= Maroon Town, Jamaica =

Settlement in Jamaica

 Maroon Town is a settlement in Jamaica. It has a population of 3,122 as of 2009.

==Geography and economy==
Maroon Town is located in the conical Cockpit Country that spans parts of the parishes of St. James, St. Elizabeth and Trelawny. Located in Saint James Parish, Jamaica the community sits approximately 29 kilometers, southwest of Montego Bay, the parish capital.

This former settlement of the Jamaican Maroons has a variety of Jamaican flora and fauna. Farmers in this area invest in ground provisions (including yam) and other staples, but especially bananas. Bananas have over the years been commercially successful as a profit-making venture in this community and are also a regular staple of locals.

The Maroon Pride Banana Chips brand originated in this community.

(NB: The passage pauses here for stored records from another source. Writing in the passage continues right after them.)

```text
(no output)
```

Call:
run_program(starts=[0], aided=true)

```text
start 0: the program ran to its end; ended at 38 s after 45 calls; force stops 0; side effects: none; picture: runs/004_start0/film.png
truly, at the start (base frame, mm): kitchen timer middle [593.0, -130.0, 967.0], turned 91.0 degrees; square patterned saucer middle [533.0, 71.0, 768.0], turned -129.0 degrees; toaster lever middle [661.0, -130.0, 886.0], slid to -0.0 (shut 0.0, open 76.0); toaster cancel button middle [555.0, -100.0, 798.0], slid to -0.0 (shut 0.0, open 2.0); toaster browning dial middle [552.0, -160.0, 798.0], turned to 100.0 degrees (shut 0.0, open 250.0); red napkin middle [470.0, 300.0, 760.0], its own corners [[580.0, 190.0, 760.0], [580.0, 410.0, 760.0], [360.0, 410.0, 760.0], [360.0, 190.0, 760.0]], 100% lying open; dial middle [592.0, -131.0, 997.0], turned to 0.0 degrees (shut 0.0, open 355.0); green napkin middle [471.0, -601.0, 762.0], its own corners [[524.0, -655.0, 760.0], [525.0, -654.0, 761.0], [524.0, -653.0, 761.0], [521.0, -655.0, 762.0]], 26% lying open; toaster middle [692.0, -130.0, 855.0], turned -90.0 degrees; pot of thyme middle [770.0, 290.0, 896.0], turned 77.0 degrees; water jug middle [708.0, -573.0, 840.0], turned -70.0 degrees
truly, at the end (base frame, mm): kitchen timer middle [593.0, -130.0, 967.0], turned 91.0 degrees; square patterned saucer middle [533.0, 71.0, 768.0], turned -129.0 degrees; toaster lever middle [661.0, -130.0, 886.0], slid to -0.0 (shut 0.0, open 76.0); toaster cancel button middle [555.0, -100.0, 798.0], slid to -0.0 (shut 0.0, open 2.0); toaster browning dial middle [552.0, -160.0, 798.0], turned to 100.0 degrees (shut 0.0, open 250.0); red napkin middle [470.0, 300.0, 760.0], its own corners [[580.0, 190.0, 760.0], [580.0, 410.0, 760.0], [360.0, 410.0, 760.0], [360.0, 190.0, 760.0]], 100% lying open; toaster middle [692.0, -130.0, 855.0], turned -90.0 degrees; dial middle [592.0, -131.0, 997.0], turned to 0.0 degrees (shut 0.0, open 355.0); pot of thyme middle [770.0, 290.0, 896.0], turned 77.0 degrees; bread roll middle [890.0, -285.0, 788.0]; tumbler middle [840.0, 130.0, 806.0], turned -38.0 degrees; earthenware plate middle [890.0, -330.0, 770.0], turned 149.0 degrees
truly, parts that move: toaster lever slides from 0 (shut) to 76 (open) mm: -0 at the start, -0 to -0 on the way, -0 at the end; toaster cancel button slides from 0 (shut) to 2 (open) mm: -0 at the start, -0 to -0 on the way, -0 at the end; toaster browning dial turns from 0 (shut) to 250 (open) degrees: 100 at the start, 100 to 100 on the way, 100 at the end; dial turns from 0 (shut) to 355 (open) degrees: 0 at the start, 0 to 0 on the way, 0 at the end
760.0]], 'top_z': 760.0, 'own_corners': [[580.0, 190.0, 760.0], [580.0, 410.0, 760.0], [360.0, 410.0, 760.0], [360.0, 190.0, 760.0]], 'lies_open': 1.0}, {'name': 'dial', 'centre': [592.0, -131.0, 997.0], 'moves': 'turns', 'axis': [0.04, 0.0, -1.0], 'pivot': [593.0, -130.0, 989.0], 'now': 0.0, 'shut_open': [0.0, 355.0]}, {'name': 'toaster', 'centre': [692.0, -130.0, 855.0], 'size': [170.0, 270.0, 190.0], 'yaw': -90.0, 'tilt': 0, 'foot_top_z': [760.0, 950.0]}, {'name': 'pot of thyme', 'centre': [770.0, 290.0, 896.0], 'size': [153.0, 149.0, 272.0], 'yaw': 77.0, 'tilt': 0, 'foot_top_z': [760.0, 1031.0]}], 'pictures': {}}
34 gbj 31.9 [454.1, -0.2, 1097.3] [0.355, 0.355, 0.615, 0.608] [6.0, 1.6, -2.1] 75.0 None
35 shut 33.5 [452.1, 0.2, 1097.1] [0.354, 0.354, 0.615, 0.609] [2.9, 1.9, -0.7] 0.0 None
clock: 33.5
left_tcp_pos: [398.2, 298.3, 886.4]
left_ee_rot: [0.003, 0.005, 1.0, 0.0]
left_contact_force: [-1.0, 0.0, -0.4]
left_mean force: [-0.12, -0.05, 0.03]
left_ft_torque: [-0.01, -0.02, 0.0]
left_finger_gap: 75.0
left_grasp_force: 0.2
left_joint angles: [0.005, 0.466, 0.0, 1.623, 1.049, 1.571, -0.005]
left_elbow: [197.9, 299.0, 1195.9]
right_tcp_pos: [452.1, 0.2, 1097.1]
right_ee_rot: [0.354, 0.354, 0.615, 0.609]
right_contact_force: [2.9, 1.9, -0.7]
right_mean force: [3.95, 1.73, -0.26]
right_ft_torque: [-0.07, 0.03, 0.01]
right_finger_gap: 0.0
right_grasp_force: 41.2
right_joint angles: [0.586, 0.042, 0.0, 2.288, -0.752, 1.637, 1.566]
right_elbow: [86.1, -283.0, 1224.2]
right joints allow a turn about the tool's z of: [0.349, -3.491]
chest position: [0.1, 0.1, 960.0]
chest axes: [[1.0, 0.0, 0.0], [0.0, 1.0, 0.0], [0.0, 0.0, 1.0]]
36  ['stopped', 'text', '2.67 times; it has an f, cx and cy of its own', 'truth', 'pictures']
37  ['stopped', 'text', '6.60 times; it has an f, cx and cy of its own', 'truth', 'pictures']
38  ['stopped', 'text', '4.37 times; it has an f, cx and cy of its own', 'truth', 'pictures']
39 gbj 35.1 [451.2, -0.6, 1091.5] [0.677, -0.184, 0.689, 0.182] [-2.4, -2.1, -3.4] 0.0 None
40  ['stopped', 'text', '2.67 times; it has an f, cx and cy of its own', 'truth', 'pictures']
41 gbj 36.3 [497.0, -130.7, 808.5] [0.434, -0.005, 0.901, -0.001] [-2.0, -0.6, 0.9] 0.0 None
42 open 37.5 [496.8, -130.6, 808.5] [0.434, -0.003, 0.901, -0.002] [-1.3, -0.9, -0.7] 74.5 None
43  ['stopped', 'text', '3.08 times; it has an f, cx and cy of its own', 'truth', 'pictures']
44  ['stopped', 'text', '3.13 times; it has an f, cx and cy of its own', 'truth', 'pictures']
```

==Cudjoe's Town and Trelawny Town==
It is a former home of runaway slaves who became Jamaican Maroons and fought two guerrilla wars against the colonial authorities, the First Maroon War of the 1730s and the Second Maroon War of 1795–6. When it was a home to these escaped slaves, it was called Cudjoe's Town (Trelawny Town). Once the governor, Edward Trelawny, authorised the signing of a treaty with Cudjoe in 1739, Cudjoe's Town became known as Trelawny Town.

After the Second Maroon War, the colonial authorities deported the Maroons of Trelawny Town to Nova Scotia and then Sierra Leone. They then renamed the settlement Maroon Town, and since then it has been a place of archaeological research.

==Military barracks==
Maroon Town was used as a military barracks for half a century after the Trelawny Maroons were deported, but the colonial government found it difficult to maintain an outpost there. In 1812, a hurricane destroyed most of the buildings in the barracks.

Since then, over the years, many officers complained about the poor state of the barracks and the hospital, as well as the frequent rainfall and dampness. The barracks became difficult to maintain, and the colonial authorities eventually abandoned the barracks in the 1850s.

==Returned Maroons of Flagstaff==
When scores of Trelawny Maroons returned to Jamaica following the abolition of slavery in the 1830s, many of them settled in the nearby village of Flagstaff.

In 1905, visitors to Maroon Town observed some Returned Maroons from nearby Flagstaff hunting wild hogs.